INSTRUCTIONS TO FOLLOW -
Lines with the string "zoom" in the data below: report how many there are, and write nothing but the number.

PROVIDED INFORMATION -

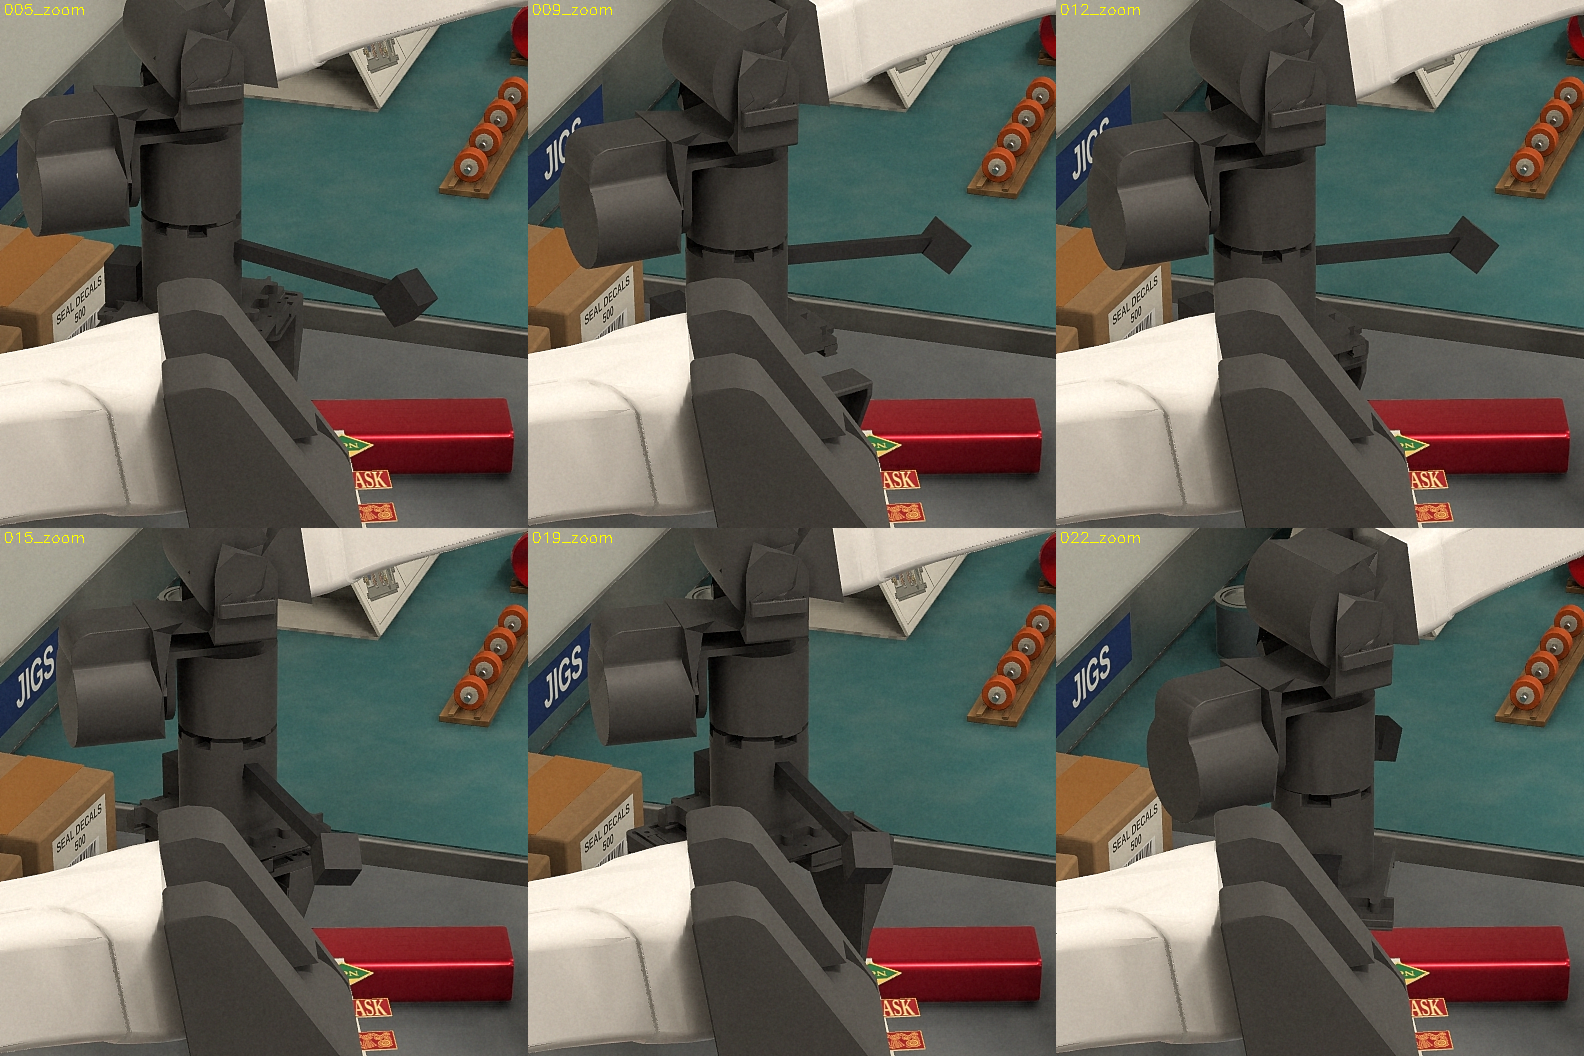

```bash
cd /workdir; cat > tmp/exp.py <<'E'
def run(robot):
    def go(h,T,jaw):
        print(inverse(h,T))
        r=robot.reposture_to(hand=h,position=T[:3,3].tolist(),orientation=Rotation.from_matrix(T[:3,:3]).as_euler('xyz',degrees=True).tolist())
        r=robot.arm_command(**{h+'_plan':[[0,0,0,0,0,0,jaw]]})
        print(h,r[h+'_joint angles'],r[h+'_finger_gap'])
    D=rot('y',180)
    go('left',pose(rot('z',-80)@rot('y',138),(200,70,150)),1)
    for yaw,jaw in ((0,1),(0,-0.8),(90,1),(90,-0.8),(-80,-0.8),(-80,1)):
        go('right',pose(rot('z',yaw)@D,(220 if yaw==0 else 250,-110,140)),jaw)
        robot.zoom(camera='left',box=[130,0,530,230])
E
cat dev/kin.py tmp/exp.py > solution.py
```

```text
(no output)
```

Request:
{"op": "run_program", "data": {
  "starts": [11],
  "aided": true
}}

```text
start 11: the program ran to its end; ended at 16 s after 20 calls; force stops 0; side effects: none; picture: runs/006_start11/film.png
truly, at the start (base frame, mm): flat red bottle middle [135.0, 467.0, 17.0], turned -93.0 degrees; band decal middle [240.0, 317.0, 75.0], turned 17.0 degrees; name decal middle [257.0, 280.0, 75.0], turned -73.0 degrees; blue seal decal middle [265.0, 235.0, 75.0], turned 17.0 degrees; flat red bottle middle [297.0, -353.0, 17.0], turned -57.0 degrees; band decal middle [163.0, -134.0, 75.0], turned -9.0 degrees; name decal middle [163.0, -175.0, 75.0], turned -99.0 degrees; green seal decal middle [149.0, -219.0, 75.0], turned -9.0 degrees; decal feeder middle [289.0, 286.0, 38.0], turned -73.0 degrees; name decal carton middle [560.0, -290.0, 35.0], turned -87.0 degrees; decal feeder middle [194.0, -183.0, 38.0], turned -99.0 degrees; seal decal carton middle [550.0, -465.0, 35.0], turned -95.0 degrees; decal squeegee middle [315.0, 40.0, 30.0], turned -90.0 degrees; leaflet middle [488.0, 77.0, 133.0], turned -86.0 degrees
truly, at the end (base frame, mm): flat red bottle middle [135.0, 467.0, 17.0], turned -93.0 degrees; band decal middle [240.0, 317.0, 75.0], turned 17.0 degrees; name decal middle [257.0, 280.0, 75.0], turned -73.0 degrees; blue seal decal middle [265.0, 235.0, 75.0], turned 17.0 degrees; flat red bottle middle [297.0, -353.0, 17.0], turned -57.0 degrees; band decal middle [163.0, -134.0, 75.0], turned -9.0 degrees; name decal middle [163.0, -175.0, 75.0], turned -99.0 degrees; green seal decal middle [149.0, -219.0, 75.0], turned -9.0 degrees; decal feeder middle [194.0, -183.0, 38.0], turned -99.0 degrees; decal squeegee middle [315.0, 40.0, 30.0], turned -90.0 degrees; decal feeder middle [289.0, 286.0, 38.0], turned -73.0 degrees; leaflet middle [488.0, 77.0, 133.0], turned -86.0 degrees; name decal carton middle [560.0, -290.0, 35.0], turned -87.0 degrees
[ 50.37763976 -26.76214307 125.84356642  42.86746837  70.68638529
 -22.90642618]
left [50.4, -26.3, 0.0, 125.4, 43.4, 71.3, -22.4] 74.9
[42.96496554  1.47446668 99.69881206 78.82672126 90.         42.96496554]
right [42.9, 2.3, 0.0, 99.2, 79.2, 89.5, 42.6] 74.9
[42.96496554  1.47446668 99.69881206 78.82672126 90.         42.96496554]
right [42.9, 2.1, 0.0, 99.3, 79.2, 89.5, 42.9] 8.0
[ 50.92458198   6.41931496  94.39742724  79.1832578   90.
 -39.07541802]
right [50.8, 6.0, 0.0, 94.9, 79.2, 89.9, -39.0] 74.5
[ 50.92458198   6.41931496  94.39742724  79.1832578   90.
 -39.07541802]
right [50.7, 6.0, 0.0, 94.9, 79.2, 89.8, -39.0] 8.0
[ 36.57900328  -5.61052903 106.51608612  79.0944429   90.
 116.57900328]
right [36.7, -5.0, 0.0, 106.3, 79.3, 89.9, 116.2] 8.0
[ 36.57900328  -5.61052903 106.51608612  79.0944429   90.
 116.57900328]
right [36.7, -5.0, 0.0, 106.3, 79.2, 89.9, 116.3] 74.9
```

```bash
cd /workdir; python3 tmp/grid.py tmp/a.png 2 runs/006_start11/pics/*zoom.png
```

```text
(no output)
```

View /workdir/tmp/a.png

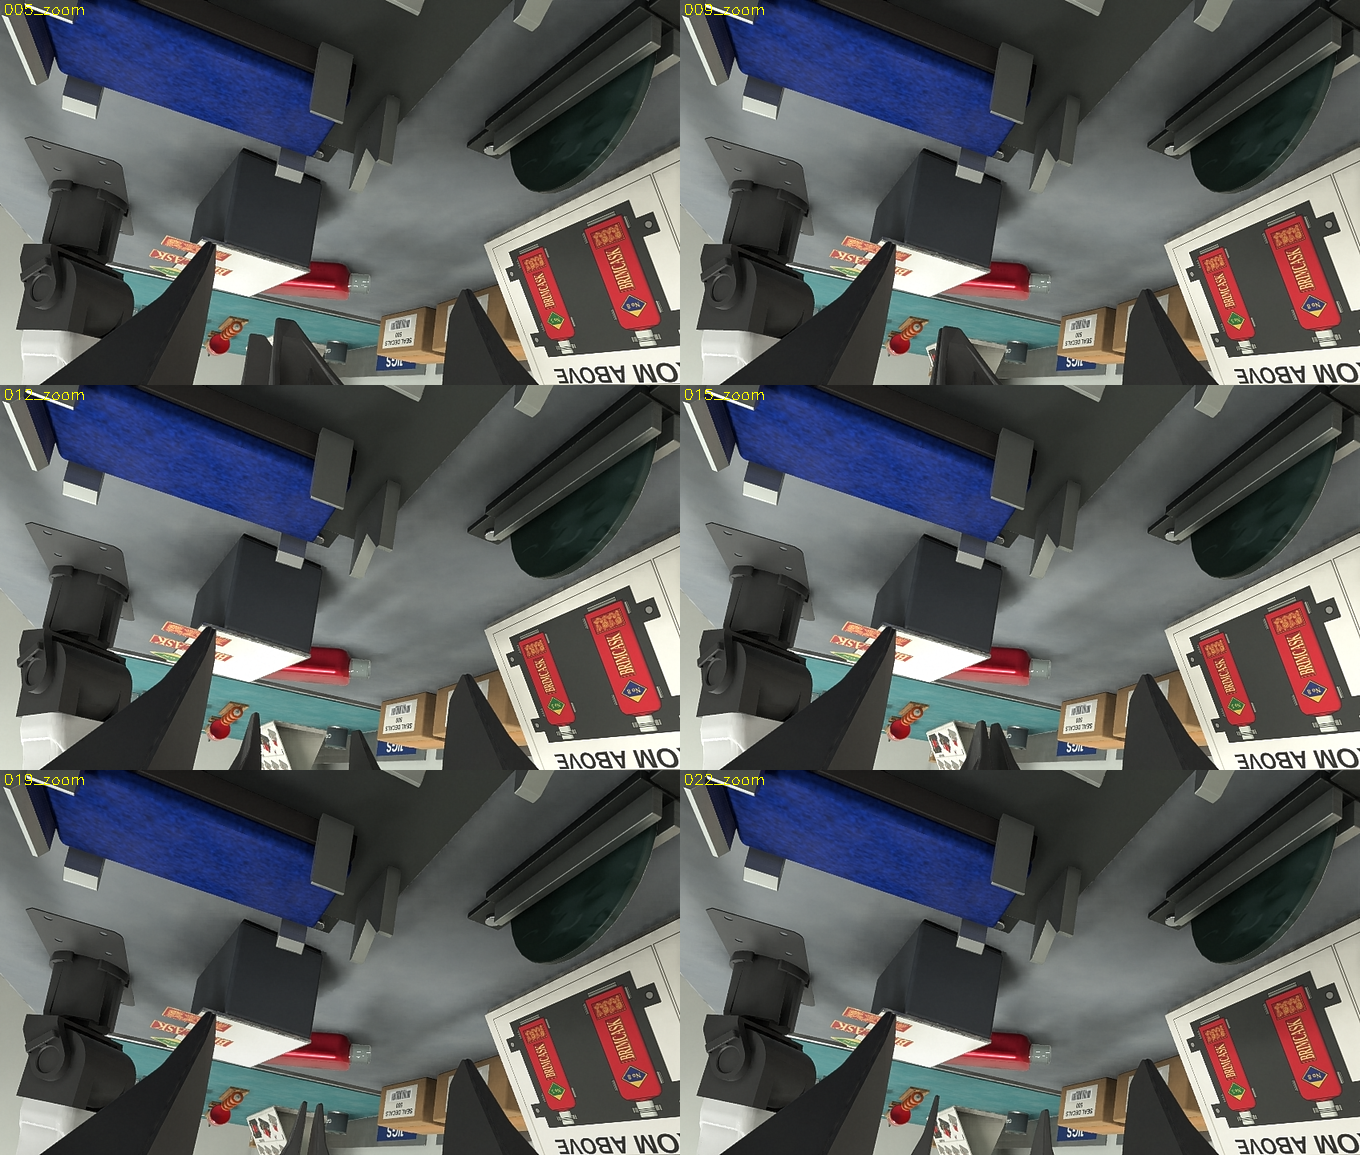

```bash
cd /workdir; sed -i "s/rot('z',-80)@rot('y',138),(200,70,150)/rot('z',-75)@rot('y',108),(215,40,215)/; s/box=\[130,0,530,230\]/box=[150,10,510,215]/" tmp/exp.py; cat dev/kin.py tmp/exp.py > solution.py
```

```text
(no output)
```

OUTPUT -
2